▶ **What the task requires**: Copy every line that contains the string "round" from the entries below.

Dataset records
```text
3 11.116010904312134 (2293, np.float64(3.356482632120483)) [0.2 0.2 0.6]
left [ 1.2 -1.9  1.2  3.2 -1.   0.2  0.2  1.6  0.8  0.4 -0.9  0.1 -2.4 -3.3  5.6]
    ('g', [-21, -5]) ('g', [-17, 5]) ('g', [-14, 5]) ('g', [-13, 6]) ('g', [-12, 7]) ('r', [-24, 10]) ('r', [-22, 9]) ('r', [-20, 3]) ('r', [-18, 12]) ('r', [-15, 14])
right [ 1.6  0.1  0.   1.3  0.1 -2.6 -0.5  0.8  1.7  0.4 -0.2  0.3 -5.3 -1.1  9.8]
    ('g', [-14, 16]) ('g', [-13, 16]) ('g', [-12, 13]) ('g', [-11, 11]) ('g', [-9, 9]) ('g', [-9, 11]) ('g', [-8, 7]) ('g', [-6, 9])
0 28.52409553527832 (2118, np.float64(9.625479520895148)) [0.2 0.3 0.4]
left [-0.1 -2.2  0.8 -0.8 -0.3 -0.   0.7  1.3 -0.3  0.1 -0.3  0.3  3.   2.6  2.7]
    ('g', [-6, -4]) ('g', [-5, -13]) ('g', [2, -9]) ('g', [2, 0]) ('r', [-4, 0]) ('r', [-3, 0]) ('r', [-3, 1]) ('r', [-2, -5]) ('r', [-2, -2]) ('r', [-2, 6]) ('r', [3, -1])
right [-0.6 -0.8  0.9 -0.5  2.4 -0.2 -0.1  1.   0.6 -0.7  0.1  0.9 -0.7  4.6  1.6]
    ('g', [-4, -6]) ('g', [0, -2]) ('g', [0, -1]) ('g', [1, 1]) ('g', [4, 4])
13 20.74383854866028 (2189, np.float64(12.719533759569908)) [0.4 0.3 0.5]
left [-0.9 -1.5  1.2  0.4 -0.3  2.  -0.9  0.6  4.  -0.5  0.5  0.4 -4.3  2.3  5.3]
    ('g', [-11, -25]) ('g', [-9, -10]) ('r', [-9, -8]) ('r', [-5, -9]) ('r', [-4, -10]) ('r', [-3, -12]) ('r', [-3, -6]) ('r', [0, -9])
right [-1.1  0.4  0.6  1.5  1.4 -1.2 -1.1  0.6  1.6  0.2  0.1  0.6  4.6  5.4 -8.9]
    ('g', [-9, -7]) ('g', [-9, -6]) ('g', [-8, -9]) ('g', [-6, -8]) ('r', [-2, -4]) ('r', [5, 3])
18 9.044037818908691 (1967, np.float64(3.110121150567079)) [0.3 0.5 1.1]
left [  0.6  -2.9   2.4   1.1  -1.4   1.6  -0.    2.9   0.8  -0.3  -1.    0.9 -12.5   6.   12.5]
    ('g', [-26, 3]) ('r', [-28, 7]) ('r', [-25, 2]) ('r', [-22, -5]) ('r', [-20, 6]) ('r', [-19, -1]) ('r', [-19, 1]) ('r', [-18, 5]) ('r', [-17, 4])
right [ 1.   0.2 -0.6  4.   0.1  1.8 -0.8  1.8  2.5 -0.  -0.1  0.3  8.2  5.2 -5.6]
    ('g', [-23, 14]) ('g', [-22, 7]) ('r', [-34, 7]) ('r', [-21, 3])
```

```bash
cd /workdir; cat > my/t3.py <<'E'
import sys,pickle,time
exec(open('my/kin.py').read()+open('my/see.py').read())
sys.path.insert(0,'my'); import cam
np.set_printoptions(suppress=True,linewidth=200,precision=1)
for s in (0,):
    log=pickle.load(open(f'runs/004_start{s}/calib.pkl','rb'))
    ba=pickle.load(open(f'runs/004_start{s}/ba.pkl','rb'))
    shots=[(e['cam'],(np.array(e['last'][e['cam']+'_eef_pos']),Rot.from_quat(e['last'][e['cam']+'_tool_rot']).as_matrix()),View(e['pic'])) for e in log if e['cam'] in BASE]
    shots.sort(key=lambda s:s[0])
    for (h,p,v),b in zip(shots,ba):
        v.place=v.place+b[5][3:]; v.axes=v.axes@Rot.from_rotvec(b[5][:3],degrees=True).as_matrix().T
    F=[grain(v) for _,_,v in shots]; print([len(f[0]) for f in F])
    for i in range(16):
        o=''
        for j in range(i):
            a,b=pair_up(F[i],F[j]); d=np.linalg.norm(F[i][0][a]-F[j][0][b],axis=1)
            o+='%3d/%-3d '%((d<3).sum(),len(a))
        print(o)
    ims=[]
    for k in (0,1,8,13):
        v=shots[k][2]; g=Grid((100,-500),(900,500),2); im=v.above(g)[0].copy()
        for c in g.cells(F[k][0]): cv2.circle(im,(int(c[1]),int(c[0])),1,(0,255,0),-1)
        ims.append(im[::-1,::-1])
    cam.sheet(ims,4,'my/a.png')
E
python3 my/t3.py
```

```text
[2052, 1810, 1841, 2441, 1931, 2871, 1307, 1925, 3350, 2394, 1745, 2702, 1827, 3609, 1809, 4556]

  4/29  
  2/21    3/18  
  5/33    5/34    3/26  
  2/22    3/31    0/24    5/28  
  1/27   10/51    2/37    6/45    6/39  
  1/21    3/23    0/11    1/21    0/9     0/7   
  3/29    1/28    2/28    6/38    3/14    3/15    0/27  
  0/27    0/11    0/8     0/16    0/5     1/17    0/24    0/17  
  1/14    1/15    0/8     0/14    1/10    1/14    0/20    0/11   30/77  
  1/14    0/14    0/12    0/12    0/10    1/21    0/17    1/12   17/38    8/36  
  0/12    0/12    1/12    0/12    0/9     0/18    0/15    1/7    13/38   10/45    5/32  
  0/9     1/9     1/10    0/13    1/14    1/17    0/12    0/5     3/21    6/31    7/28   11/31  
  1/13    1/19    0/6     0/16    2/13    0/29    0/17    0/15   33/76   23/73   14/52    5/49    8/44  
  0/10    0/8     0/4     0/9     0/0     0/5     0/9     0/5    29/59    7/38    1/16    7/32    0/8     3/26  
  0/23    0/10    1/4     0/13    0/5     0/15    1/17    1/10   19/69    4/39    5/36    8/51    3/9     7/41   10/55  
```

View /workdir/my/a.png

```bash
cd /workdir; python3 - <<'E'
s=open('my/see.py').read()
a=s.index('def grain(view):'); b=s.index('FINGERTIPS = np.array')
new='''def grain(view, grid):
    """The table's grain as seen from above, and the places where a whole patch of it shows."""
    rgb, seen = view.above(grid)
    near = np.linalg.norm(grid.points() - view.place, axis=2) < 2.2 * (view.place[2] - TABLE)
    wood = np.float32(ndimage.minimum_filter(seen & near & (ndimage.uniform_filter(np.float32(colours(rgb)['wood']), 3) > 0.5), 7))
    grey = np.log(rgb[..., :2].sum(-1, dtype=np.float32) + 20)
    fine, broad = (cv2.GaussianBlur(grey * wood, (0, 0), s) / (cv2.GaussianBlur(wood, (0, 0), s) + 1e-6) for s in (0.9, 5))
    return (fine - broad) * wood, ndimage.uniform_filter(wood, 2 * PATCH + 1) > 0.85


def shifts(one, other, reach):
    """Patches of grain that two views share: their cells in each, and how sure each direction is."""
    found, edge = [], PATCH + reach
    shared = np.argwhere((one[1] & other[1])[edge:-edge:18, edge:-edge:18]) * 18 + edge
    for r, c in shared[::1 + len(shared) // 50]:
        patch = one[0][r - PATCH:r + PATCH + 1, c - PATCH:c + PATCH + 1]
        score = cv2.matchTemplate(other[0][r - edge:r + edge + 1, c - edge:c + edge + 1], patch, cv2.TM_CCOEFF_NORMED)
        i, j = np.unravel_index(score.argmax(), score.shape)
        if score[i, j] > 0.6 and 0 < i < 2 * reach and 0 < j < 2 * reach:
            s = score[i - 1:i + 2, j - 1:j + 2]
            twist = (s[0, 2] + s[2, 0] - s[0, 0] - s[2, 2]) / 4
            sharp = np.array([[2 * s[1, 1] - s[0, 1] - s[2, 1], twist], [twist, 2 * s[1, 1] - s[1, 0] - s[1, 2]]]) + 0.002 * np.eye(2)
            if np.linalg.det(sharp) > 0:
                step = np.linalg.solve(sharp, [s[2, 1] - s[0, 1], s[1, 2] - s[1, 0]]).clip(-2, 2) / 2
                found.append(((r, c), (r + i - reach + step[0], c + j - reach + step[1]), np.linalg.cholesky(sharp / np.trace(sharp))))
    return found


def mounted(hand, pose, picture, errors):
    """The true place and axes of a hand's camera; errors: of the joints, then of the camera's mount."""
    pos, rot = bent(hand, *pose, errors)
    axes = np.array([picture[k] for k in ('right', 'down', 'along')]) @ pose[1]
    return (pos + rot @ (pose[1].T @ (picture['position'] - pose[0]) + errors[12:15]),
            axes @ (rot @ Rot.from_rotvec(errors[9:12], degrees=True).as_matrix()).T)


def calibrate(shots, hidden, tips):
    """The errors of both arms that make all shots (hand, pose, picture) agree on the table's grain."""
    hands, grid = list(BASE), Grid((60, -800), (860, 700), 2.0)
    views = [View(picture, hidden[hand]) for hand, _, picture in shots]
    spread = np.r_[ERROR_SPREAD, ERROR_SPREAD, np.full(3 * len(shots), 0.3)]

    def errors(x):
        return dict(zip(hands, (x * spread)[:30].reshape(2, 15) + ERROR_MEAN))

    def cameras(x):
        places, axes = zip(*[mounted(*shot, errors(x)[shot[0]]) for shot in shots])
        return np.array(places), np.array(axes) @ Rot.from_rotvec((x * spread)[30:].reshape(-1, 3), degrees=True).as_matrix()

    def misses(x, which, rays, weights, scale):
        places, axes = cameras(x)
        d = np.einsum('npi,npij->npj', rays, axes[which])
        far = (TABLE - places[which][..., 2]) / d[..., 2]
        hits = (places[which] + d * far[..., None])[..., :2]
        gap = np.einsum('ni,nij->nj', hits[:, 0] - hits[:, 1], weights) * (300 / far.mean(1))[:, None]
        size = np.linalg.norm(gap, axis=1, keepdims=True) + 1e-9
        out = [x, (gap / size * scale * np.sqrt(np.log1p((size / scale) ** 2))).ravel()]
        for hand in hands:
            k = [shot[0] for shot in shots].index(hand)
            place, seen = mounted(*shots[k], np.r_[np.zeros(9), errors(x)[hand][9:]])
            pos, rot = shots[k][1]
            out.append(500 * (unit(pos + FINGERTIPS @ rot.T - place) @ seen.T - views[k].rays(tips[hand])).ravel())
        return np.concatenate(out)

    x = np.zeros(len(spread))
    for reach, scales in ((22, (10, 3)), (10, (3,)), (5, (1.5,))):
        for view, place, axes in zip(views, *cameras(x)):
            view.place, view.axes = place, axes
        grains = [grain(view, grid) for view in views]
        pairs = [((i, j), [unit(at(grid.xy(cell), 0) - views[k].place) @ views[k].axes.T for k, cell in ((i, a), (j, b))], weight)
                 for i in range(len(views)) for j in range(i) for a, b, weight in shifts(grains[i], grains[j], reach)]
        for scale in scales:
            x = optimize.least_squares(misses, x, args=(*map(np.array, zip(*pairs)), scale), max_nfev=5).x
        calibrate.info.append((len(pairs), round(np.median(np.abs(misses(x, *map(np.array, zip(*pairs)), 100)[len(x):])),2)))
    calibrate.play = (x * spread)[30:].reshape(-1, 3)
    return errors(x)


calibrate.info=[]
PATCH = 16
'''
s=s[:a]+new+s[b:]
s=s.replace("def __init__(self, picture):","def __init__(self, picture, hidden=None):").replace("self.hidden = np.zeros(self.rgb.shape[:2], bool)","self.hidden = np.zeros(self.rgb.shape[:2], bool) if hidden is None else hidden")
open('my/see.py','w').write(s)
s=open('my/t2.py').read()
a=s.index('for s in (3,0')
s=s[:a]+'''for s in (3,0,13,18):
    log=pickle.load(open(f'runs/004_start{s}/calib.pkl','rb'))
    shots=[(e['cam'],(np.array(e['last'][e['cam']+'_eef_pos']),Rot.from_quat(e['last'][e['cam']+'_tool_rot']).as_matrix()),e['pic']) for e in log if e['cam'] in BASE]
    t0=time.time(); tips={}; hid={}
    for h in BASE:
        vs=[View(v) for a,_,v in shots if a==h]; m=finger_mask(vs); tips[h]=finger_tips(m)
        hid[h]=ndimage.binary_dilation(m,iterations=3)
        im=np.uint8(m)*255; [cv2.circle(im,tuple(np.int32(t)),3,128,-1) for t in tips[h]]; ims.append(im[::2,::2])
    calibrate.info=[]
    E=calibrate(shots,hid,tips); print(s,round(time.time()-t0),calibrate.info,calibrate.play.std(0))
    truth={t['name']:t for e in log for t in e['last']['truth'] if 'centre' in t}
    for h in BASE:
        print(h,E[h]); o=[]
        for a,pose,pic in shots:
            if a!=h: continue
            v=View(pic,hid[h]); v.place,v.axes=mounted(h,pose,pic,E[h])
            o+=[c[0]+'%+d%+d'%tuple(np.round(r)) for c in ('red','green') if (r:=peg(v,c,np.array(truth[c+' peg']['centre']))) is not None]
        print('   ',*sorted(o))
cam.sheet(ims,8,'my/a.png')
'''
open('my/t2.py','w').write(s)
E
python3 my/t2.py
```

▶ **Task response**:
        calibrate.info.append((len(pairs), round(np.median(np.abs(misses(x, *map(np.array, zip(*pairs)), 100)[len(x):])),2)))
    E=calibrate(shots,hid,tips); print(s,round(time.time()-t0),calibrate.info,calibrate.play.std(0))
            o+=[c[0]+'%+d%+d'%tuple(np.round(r)) for c in ('red','green') if (r:=peg(v,c,np.array(truth[c+' peg']['centre']))) is not None]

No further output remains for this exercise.